"Big Brother" finally does something right: The reality show handles a contestant's grief with shocking sensitivity

When Frankie Grande decided to stay on "Big Brother" after a family death, the show dealt with it perfectly

Published July 24, 2014 5:00PM (EDT)

Frankie Grande     (AP/Charles Sykes)
Frankie Grande (AP/Charles Sykes)

Oddly enough, "Big Brother" finally did something right.

The reality series is the reality genre's most tenacious survivor, overcoming contestant-on-contestant violence and last season's shockingly racist and homophobic competitors in order to continue airing each summer. But the way "Big Brother" handled the death of a contestant's grandfather offered a model of how reality shows should respond when real life painfully intrudes.

Those circumstances were a bit challenging, naturally -- the whole idea of the game is that contestants are entirely sequestered from the outside world, and if they leave, they lose the game. An exception was made, here, to allow contestant Frankie Grande to get news of his grandfather's death via a letter from his family and to discuss the news with his housemates.

It was strange, uncomfortable TV: Grande declared that he definitely wasn't leaving the show, and his fellow competitors, who were generally out of the frame, would interject with familiar, vague comforting words as best they could even despite being his opponents. It felt more like a group therapy session than a tightly engineered dramatic scene. (Meanwhile Grande's sister, the pop star Ariana Grande, has continued a promotional tour around her forthcoming record, noting that she is only still working because "grandps told me he wanted me to always be professional & fulfill my business commitments.")

Reality TV has run up against this sort of thing before. "Big Brother" was filming on Sept. 11, 2001, and a contestant had a cousin missing at the site of the World Trade Center, but declined offers to leave the show or to speak to her family while still competing; "She's a stoic person, and deals with things in her own way," said a producer at the time.

By contrast, during the 2004 "All-Stars" season of "Survivor," past winner Jenna Morasca quit early on because she said she could no longer handle the stress of competing in a game while her mother had late-stage cancer. (A fellow contestant criticized her for leaving, saying he told his family "If you all get killed in a car wreck, don't call me -- I'll be there when it's over.") The season before that, a contestant tried to garner sympathy by enlisting a visiting friend to pretend his (alive) grandmother had died. It was treated at the time by the show as a masterful and intriguing twist -- and did indeed help the contestant, Jon Dalton, make it almost to the end -- but was in poor taste (for a number of reasons, but also) because the conceit of shows like these are that life at home carries on peacefully without those in sequester. The intrusion of real-world "concerns" made it difficult to stomach caring about the castaways' stage-managed struggle to "survive."
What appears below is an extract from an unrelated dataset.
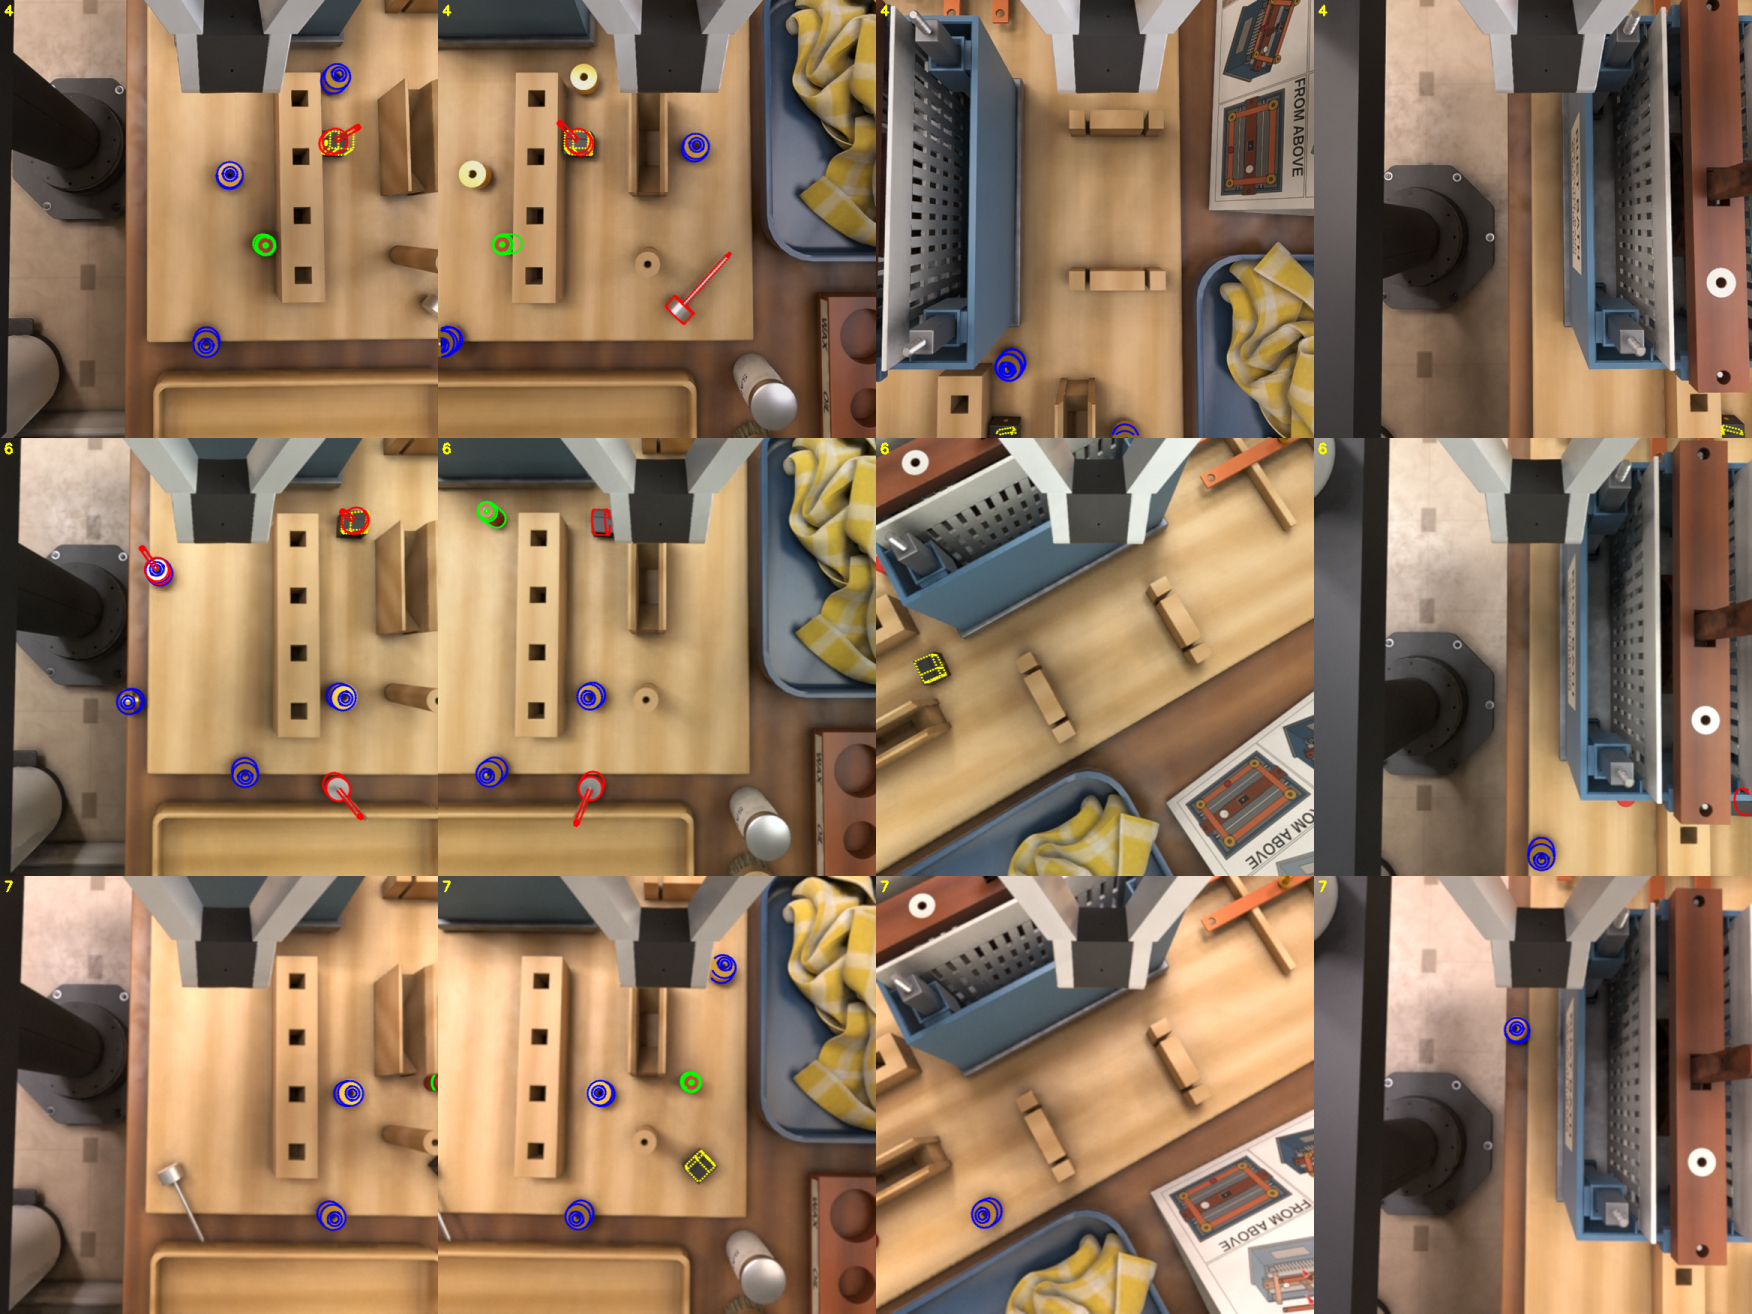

"Big Brother" is an even more venal show than "Survivor." With no real physical competition involved, the show documents people trying to stave off boredom in a house. There's far less mythos around the show. Which is why there was less mishegoss around what Frankie Grande "should" do or the commitment he made to the show -- it was taken as a given that he deserved time to metabolize the loss outside the context of whether it'd get him further in the game.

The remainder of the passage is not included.